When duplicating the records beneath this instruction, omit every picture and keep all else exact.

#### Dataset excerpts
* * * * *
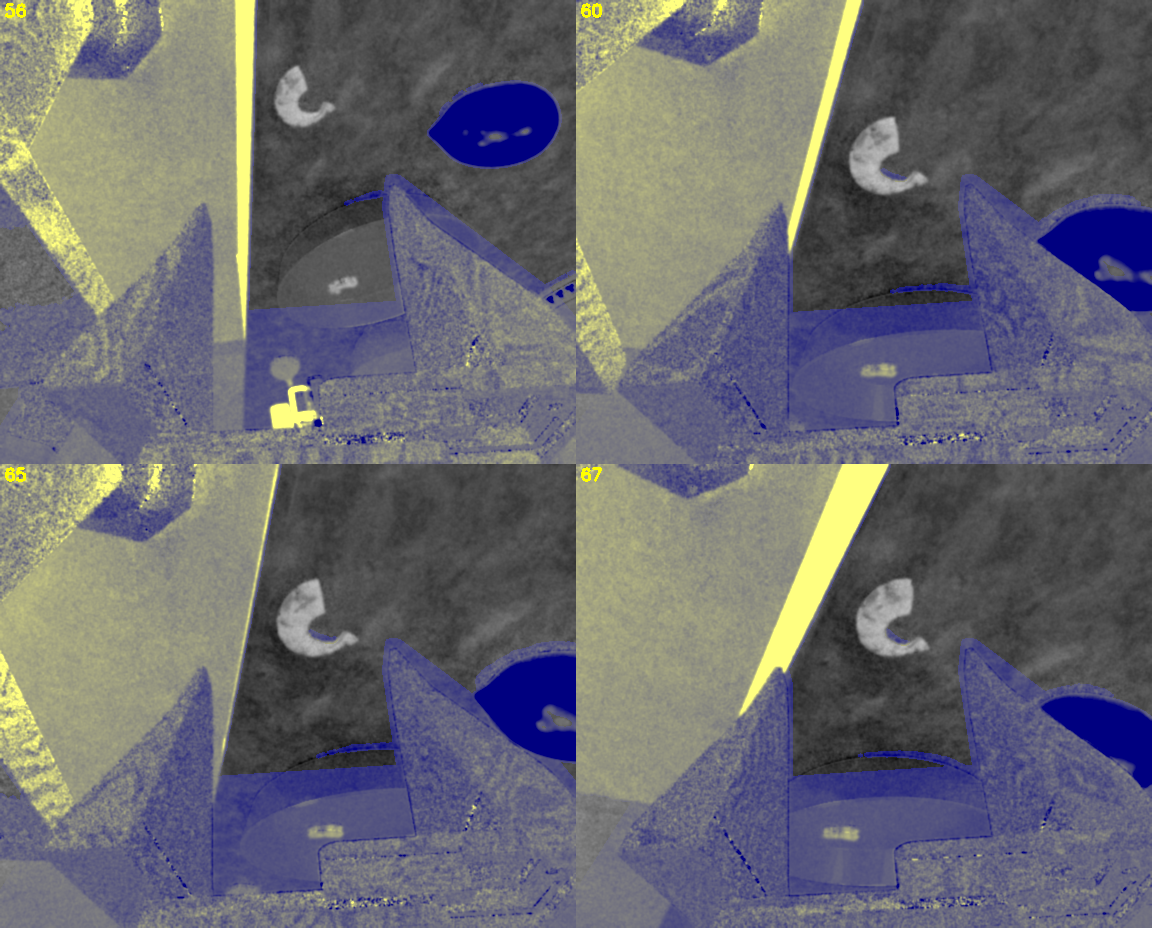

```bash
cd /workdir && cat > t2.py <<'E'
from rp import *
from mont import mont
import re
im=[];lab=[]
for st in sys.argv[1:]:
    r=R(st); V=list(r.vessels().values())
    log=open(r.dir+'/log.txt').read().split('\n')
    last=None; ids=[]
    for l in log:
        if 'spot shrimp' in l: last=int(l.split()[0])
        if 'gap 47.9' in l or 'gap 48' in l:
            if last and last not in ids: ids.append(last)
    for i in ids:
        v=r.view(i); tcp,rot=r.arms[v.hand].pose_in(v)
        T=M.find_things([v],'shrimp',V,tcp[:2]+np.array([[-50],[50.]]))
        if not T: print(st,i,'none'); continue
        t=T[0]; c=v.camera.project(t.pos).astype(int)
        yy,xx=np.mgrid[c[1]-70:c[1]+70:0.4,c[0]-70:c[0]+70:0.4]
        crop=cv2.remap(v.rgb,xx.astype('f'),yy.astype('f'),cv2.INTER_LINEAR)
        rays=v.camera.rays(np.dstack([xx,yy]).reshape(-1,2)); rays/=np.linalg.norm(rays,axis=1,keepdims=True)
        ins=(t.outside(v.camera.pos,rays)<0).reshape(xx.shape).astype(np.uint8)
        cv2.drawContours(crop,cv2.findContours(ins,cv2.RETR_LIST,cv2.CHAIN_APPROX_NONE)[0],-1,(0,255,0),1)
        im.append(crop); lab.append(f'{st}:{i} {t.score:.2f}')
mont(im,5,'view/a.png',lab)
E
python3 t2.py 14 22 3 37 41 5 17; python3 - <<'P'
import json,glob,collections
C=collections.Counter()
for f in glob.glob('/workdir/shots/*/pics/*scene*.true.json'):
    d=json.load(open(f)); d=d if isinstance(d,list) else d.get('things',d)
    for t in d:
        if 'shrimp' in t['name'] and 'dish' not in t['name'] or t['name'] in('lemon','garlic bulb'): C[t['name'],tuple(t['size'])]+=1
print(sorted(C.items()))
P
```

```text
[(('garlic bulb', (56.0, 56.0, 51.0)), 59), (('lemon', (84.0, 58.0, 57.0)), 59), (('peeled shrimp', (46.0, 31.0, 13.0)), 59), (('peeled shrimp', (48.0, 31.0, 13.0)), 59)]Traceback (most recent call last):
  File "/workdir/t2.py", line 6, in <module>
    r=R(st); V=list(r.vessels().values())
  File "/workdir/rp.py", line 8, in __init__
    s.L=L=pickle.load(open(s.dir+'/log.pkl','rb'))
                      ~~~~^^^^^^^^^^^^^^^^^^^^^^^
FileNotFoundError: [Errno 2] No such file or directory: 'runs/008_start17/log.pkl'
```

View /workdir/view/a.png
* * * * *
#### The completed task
```bash
cd /workdir && cat > t2.py <<'E'
from rp import *
from mont import mont
import re
im=[];lab=[]
for st in sys.argv[1:]:
    r=R(st); V=list(r.vessels().values())
    log=open(r.dir+'/log.txt').read().split('\n')
    last=None; ids=[]
    for l in log:
        if 'spot shrimp' in l: last=int(l.split()[0])
        if 'gap 47.9' in l or 'gap 48' in l:
            if last and last not in ids: ids.append(last)
    for i in ids:
        v=r.view(i); tcp,rot=r.arms[v.hand].pose_in(v)
        T=M.find_things([v],'shrimp',V,tcp[:2]+np.array([[-50],[50.]]))
        if not T: print(st,i,'none'); continue
        t=T[0]; c=v.camera.project(t.pos).astype(int)
        yy,xx=np.mgrid[c[1]-70:c[1]+70:0.4,c[0]-70:c[0]+70:0.4]
        crop=cv2.remap(v.rgb,xx.astype('f'),yy.astype('f'),cv2.INTER_LINEAR)
        rays=v.camera.rays(np.dstack([xx,yy]).reshape(-1,2)); rays/=np.linalg.norm(rays,axis=1,keepdims=True)
        ins=(t.outside(v.camera.pos,rays)<0).reshape(xx.shape).astype(np.uint8)
        cv2.drawContours(crop,cv2.findContours(ins,cv2.RETR_LIST,cv2.CHAIN_APPROX_NONE)[0],-1,(0,255,0),1)
        im.append(crop); lab.append(f'{st}:{i} {t.score:.2f}')
mont(im,5,'view/a.png',lab)
E
python3 t2.py 14 22 3 37 41 5 17; python3 - <<'P'
import json,glob,collections
C=collections.Counter()
for f in glob.glob('/workdir/shots/*/pics/*scene*.true.json'):
    d=json.load(open(f)); d=d if isinstance(d,list) else d.get('things',d)
    for t in d:
        if 'shrimp' in t['name'] and 'dish' not in t['name'] or t['name'] in('lemon','garlic bulb'): C[t['name'],tuple(t['size'])]+=1
print(sorted(C.items()))
P
```

```text
[(('garlic bulb', (56.0, 56.0, 51.0)), 59), (('lemon', (84.0, 58.0, 57.0)), 59), (('peeled shrimp', (46.0, 31.0, 13.0)), 59), (('peeled shrimp', (48.0, 31.0, 13.0)), 59)]Traceback (most recent call last):
  File "/workdir/t2.py", line 6, in <module>
    r=R(st); V=list(r.vessels().values())
  File "/workdir/rp.py", line 8, in __init__
    s.L=L=pickle.load(open(s.dir+'/log.pkl','rb'))
                      ~~~~^^^^^^^^^^^^^^^^^^^^^^^
FileNotFoundError: [Errno 2] No such file or directory: 'runs/008_start17/log.pkl'
```

View /workdir/view/a.png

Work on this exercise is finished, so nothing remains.